In her recent book The Problem with Pleasure, Laura Frost cites the following lament from film critic Iris Barry, described as ‘one of early cinema’s greatest advocates’: “I wish that the public could, in the midst of its pleasures, see how blatantly it is being spoon-fed, and ask for slightly better dreams.” Frost’s intention in summoning Barry’s voice is to demonstrate that even in the most apparently hospitable of early 20th-century settings one could still find ‘modernism’s familiar double bind: [that] it must account for the fact that mass culture is enormously compelling but also a kind of false consciousness’. The escapist pleasures produced by mainstream cinema must not be dismissed out of hand as a mere instances of mass culture’s complicity with the status quo, for fear of doing violence to the historical specificity of this pleasure. All the same, critics like Barry saw in that popular escapism an ongoing dilution of the population’s imaginative faculties, suggesting a future of mediocrity and tedium for the new art of movies.
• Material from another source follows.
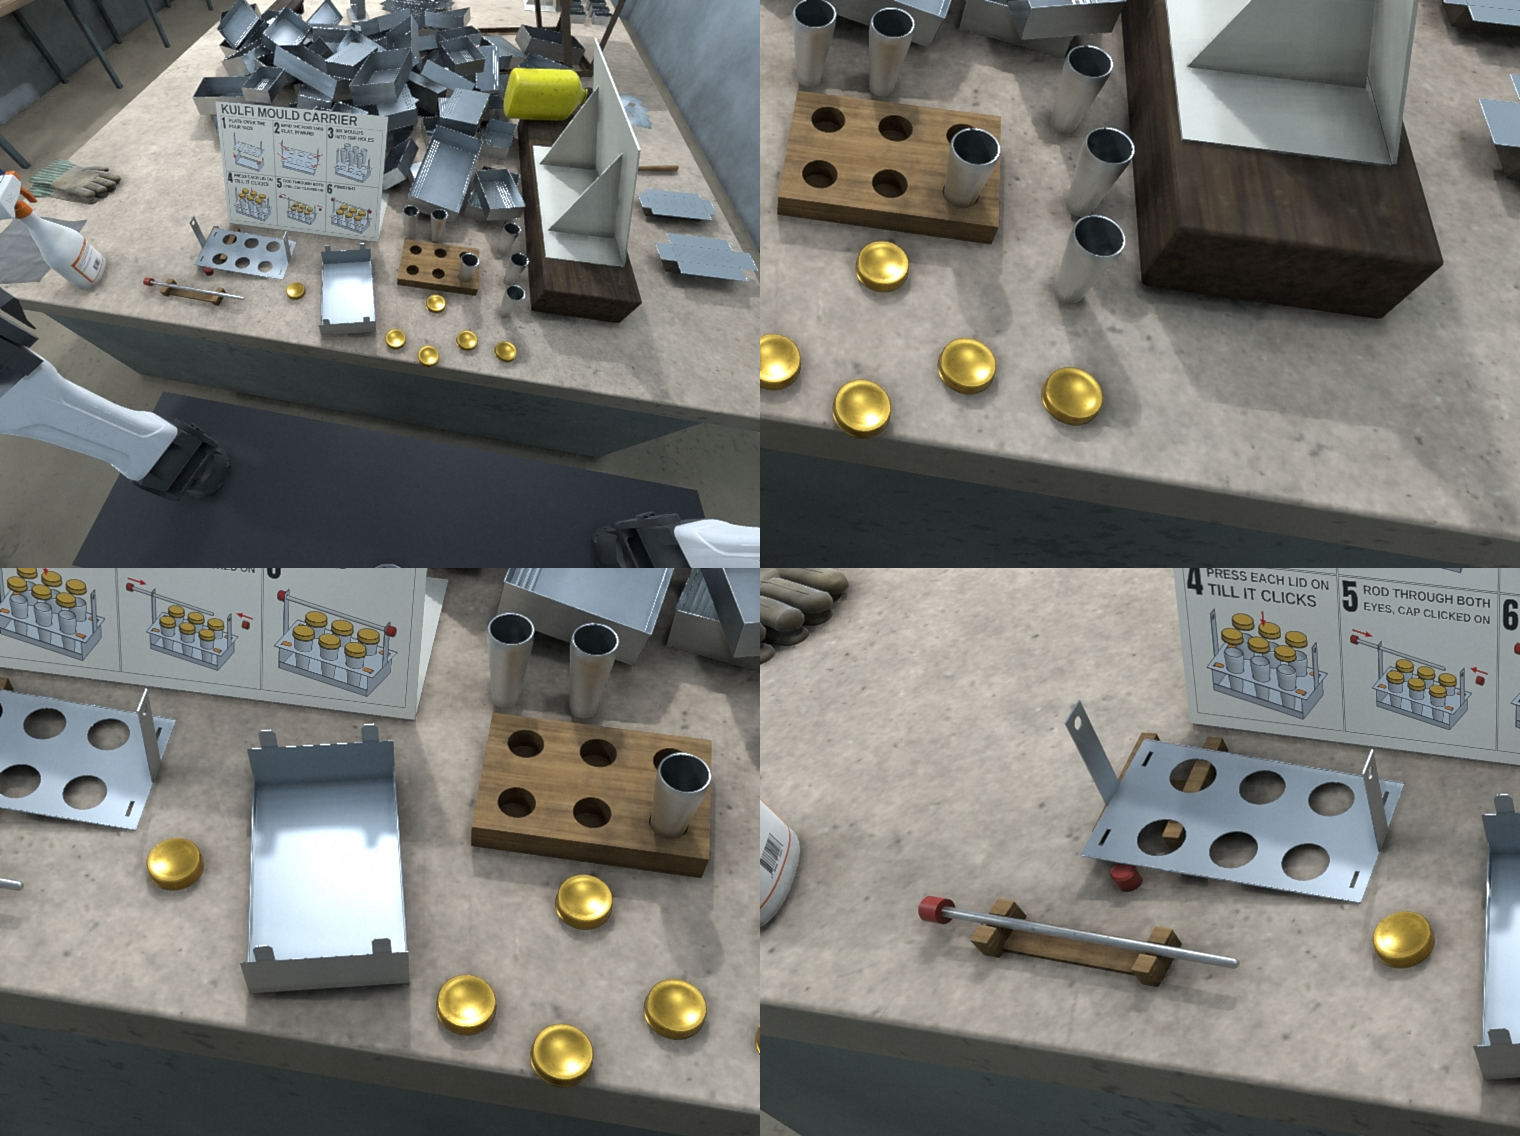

I have gestured elsewhere to ways in which the cultural politics of imagination as it relates to the game of football in its 20th- and 21st-century iterations might be broached. My thoughts on this subject were set in motion by a 1924 British Pathe newsreel, uploaded to YouTube as part of the archive’s recent grandstanding digitisation project, which depicts an edition of Alnwick’s annual shrovetide football game; and by the idea that this archaic branch of the football family might have developed along similar lines to its mass-mediatised brethren, visually and economically speaking. The critical force of this fantasy, I suggested, can be read in two conflicting directions: one can either imagine the sudden rambunctious arrival of flower-laden goalposts and carnivalesque stirrings into the world framed by a Ford Super Sunday broadcast, or one can picture the cosseting of subversive proletarian forces that would be required to fit the shrovetide game into the enclosures defined and maintained by the 21st-century capitalist image economy. The two imaginative scenarios suggest radically different fates, although it is quite possible to oscillate between the two, like the duck and the rabbit in Ludwig Wittgenstein’s famous illustration.
I was reminded of these ruminations when, trawling through my hard drive for some reason or another, I discovered a cache of documents related to a small pet project I had undertaken shortly after the close of the 2010 World Cup, and which to date I have only reluctantly shared with a select few. The project was this: I would simulate an entire World Cup, from the earliest qualifying rounds to the tournament final, using a random number generator to determine scores. I would, rather conservatively, input six as the highest possible value when setting the range of possible scores (I distinctly remember, on returning from Cub camp one summer, losing my shit over my brother and best friend after they decided to chalk up an 11-0 “win” for the fantasy team we all used to “play” for; ‘it’s just not realistic’, I told them), and would also limit my fantasy by retaining Brazil as hosts. I would draw groups using the same random number generator, following to the best of my knowledge FIFA’s protocols for seeding. I would not show any favour to England. My system was not as sophisticated as that of the titular protagonist in Robert Coover’s 1968 novel The Universal Baseball Association, Inc., J. Henry Waugh, Prop., but that was perhaps for the best. Coover’s narrative toggles between imaginative para-world of Waugh’s fantasy baseball league and the “real” grounding for these fantastical projections: Waugh is omniscient and ever-present in the comings and goings of his league but cuts a lonely figure rolling dice and poring over record sheets at his kitchen table. Though Waugh is able to sustain imaginative scenarios with admirable consistency and vividness, they are never extricable from the world outside his inner life: the novel’s events are in effect set in motion by the “death” of a promising second-generation rookie pitcher in a freak coming-together of rare dice rolls; the figure of the late Damon Rutherford comes to haunt the everyday fabric both of the Universal Baseball Association and the man who imaginatively maintains it. Coover’s novel stages a dramatic and increasingly knotty clash between chance, fantasy and “reality”, whatever one can say about that in this context.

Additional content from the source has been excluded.